Find all the local maxima, local minima, and saddle points of the functions in Exercises \(1-30\) . $$ f(x, y)=\frac{1}{x}+x y+\frac{1}{y} $$

Short Answer

Expert verified
The function has a local minimum at (1,1).

Step by step solution

01

Find the Partial Derivatives

To identify critical points, first find the partial derivatives of the function. Compute \( f_x \) and \( f_y \). For \( f(x, y)=\frac{1}{x}+xy+\frac{1}{y} \): \[ f_x = \frac{-1}{x^2} + y \] \[ f_y = x - \frac{1}{y^2} \]
02

Set Partial Derivatives Equal to Zero

Find the critical points by setting the partial derivatives equal to zero. \[ \frac{-1}{x^2} + y = 0 \Rightarrow y = \frac{1}{x^2} \] \[ x - \frac{1}{y^2} = 0 \Rightarrow x = \frac{1}{y^2} \]
03

Solve the System of Equations

Substitute \( y = \frac{1}{x^2} \) into \( x = \frac{1}{y^2} \), giving: \[ x = \frac{1}{\left(\frac{1}{x^2}\right)^2} = x^4 \] This simplifies to \( x^4 = x \), resulting in \( x(x^3 - 1) = 0 \).

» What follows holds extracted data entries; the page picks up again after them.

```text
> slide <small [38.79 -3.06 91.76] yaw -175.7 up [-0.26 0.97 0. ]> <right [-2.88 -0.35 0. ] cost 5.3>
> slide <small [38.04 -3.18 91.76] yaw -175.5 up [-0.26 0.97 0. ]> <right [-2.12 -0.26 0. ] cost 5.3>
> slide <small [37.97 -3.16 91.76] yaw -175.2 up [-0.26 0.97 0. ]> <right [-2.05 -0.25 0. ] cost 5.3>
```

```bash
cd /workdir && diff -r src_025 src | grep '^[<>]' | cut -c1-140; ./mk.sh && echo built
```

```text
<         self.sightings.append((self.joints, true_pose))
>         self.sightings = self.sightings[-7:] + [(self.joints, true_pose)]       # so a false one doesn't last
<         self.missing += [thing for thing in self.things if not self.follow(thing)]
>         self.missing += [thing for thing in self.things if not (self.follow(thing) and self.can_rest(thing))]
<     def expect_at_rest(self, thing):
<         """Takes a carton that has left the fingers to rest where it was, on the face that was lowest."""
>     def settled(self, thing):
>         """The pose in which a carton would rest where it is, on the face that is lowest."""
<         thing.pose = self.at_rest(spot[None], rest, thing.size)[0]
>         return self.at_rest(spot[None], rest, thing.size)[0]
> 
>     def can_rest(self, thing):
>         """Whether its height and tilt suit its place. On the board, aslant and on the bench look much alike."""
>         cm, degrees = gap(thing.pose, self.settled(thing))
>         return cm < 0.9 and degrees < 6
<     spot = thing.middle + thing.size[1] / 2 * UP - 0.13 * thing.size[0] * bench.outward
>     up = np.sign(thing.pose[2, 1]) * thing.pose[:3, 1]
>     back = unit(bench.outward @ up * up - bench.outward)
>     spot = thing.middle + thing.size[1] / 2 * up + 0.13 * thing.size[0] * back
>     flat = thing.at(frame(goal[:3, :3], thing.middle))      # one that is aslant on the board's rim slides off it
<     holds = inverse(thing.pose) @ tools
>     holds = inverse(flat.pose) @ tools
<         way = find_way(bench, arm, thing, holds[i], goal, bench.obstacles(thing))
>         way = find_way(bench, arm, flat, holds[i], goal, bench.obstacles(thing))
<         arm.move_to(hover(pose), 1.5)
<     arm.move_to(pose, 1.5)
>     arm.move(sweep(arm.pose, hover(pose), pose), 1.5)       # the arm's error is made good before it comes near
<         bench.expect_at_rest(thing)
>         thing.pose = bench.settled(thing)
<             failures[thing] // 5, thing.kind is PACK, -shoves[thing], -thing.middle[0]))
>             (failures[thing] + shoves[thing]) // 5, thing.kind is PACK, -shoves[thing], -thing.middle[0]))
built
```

So, \( x = 0 \) or \( x = 1 \).
04

Determine Corresponding y-values

For \( x = 0 \), \( y = \frac{1}{x^2} \) is undefined (excluding \( x = 0 \) from valid critical points).For \( x = 1 \), substitute back: \[ y = \frac{1}{1^2} = 1 \] Thus, \((x, y) = (1, 1)\) is a critical point.
05

Use the Second Derivative Test

To classify the critical points, compute the second derivatives: \[ f_{xx} = \frac{2}{x^3}, \quad f_{yy} = \frac{2}{y^3}, \quad f_{xy} = 1 \] Evaluate these at \((1,1)\): \[ f_{xx}(1,1) = 2, \quad f_{yy}(1,1) = 2, \quad f_{xy}(1,1) = 1 \] Calculate the determinant of the Hessian: \[ D = f_{xx}f_{yy} - \left(f_{xy}\right)^2 = (2)(2) - (1)^2 = 3 \]
06

Classify the Critical Points

Using the second derivative test for the Hessian determinant \( D = 3 \) (\( D > 0 \)), and \( f_{xx} > 0 \), the point \((1,1)\) is a local minimum.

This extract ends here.